A professional engineer, Hanbury was previously the chief operating officer of Sequoia Oil & Gas Trust. Nielsen was treasurer and corporate secretary for Ulster Petroleums Ltd.

“The core to a company’s success, though, is in the staff,”  Lambert says. “We continuously strive to find the best people and put them in a team environment where they can be successful, both for the unitholders and for themselves.”

Well Prepared
The Canadian government has announced that trusts will become taxable entities in 2011. However, Nielsen says Daylight Resources Trust is well prepared for that transition when it comes.

“We have generated, and continue to generate, some very good tax pools in the $800 million range,” he explains. “That is going to allow us significant cash tax protection beyond the 2011 time frame.”

Although the trust has seen a rebound from declines in the price of natural gas over the last two years, its balanced portfolio allowed it to shift more of its focus to oil.

“[We’re] able to turn these negatives into positives,” Hanbury says. “We’re starting to gain more traction and see better results as we go forward.

“With the recent increase in natural gas prices, the diversity of our asset base is allowing us to focus on deep tight gas and shallower, lower productivity wells favored by the new Alberta Royalty program,” he adds.

Often, Nielsen says, the trust model is used as an exit strategy for exploration and production companies.
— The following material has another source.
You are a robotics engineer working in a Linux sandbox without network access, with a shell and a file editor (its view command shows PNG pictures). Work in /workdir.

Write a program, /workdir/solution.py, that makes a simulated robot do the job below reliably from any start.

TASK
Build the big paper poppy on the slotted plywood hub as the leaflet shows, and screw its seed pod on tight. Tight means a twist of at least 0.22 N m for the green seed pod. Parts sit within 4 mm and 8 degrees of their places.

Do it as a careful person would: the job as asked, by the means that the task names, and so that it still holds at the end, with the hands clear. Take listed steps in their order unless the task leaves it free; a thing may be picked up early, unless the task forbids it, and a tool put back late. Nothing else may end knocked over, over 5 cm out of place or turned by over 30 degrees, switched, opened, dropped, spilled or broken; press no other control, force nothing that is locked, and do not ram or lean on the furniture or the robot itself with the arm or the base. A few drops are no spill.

However, as Daylight enters its fourth year, the trust’s management plans for an exciting future.

“We’re designing this trust to move forward and be a consolidator,” Hanbury asserts, noting that Daylight believes it is well positioned to take advantage of the challenging times.

Young, Experienced Team
In addition, Hanbury says, Daylight has a young but experienced team. “A lot of us do not see ourselves as near the end-point of our careers,” he asserts. “We are pretty excited about the new technologies coming out and the value they will unlock within our assets.

“We don’t necessarily know what the future’s going to bring,” Hanbury admits.

“[But] I think the trust model is a good one, especially in these more mature oil and gas basins,” he continues. “It’s really reverting into something, I think, truly sustainable.”